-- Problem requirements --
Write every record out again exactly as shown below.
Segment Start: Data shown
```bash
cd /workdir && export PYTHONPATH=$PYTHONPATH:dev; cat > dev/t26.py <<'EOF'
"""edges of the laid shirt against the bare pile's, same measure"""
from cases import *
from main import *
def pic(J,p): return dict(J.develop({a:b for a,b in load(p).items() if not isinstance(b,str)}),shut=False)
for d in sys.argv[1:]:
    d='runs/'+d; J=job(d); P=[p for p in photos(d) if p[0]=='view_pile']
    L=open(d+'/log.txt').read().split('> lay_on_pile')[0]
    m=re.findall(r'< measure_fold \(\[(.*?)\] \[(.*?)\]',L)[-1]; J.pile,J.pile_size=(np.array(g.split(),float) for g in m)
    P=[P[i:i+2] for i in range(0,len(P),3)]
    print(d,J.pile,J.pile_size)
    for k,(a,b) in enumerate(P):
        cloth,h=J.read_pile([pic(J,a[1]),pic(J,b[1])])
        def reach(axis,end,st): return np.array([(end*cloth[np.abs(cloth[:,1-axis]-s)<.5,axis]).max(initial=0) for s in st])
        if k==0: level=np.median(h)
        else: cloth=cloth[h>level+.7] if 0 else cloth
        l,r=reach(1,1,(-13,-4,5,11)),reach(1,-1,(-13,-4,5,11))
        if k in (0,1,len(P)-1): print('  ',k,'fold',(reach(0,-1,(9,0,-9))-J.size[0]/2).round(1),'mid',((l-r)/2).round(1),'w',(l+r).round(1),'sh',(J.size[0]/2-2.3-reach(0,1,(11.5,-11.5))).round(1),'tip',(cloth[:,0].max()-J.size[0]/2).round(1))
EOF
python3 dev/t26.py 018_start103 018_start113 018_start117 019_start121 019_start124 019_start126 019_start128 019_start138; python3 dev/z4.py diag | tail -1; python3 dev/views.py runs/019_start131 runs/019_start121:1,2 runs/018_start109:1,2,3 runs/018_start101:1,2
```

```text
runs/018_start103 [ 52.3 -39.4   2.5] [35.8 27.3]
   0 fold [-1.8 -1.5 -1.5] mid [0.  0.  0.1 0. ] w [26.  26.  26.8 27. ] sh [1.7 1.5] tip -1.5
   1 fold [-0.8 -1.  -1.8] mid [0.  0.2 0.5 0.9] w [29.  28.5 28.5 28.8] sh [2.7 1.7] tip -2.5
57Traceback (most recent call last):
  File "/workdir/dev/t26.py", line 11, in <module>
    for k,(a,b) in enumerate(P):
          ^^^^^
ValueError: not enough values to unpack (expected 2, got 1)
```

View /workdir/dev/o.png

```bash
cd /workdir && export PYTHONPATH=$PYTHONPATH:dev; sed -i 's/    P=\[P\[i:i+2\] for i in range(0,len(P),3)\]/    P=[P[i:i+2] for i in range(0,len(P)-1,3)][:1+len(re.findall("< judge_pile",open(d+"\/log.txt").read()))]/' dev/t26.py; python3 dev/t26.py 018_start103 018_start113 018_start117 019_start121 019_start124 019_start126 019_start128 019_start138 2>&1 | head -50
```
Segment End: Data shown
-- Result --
```bash
cd /workdir && export PYTHONPATH=$PYTHONPATH:dev; cat > dev/t26.py <<'EOF'
"""edges of the laid shirt against the bare pile's, same measure"""
from cases import *
from main import *
def pic(J,p): return dict(J.develop({a:b for a,b in load(p).items() if not isinstance(b,str)}),shut=False)
for d in sys.argv[1:]:
    d='runs/'+d; J=job(d); P=[p for p in photos(d) if p[0]=='view_pile']
    L=open(d+'/log.txt').read().split('> lay_on_pile')[0]
    m=re.findall(r'< measure_fold \(\[(.*?)\] \[(.*?)\]',L)[-1]; J.pile,J.pile_size=(np.array(g.split(),float) for g in m)
    P=[P[i:i+2] for i in range(0,len(P),3)]
    print(d,J.pile,J.pile_size)
    for k,(a,b) in enumerate(P):
        cloth,h=J.read_pile([pic(J,a[1]),pic(J,b[1])])
        def reach(axis,end,st): return np.array([(end*cloth[np.abs(cloth[:,1-axis]-s)<.5,axis]).max(initial=0) for s in st])
        if k==0: level=np.median(h)
        else: cloth=cloth[h>level+.7] if 0 else cloth
        l,r=reach(1,1,(-13,-4,5,11)),reach(1,-1,(-13,-4,5,11))
        if k in (0,1,len(P)-1): print('  ',k,'fold',(reach(0,-1,(9,0,-9))-J.size[0]/2).round(1),'mid',((l-r)/2).round(1),'w',(l+r).round(1),'sh',(J.size[0]/2-2.3-reach(0,1,(11.5,-11.5))).round(1),'tip',(cloth[:,0].max()-J.size[0]/2).round(1))
EOF
python3 dev/t26.py 018_start103 018_start113 018_start117 019_start121 019_start124 019_start126 019_start128 019_start138; python3 dev/z4.py diag | tail -1; python3 dev/views.py runs/019_start131 runs/019_start121:1,2 runs/018_start109:1,2,3 runs/018_start101:1,2
```

```text
runs/018_start103 [ 52.3 -39.4   2.5] [35.8 27.3]
   0 fold [-1.8 -1.5 -1.5] mid [0.  0.  0.1 0. ] w [26.  26.  26.8 27. ] sh [1.7 1.5] tip -1.5
   1 fold [-0.8 -1.  -1.8] mid [0.  0.2 0.5 0.9] w [29.  28.5 28.5 28.8] sh [2.7 1.7] tip -2.5
57Traceback (most recent call last):
  File "/workdir/dev/t26.py", line 11, in <module>
    for k,(a,b) in enumerate(P):
          ^^^^^
ValueError: not enough values to unpack (expected 2, got 1)
```

View /workdir/dev/o.png

```bash
cd /workdir && export PYTHONPATH=$PYTHONPATH:dev; sed -i 's/    P=\[P\[i:i+2\] for i in range(0,len(P),3)\]/    P=[P[i:i+2] for i in range(0,len(P)-1,3)][:1+len(re.findall("< judge_pile",open(d+"\/log.txt").read()))]/' dev/t26.py; python3 dev/t26.py 018_start103 018_start113 018_start117 019_start121 019_start124 019_start126 019_start128 019_start138 2>&1 | head -50
```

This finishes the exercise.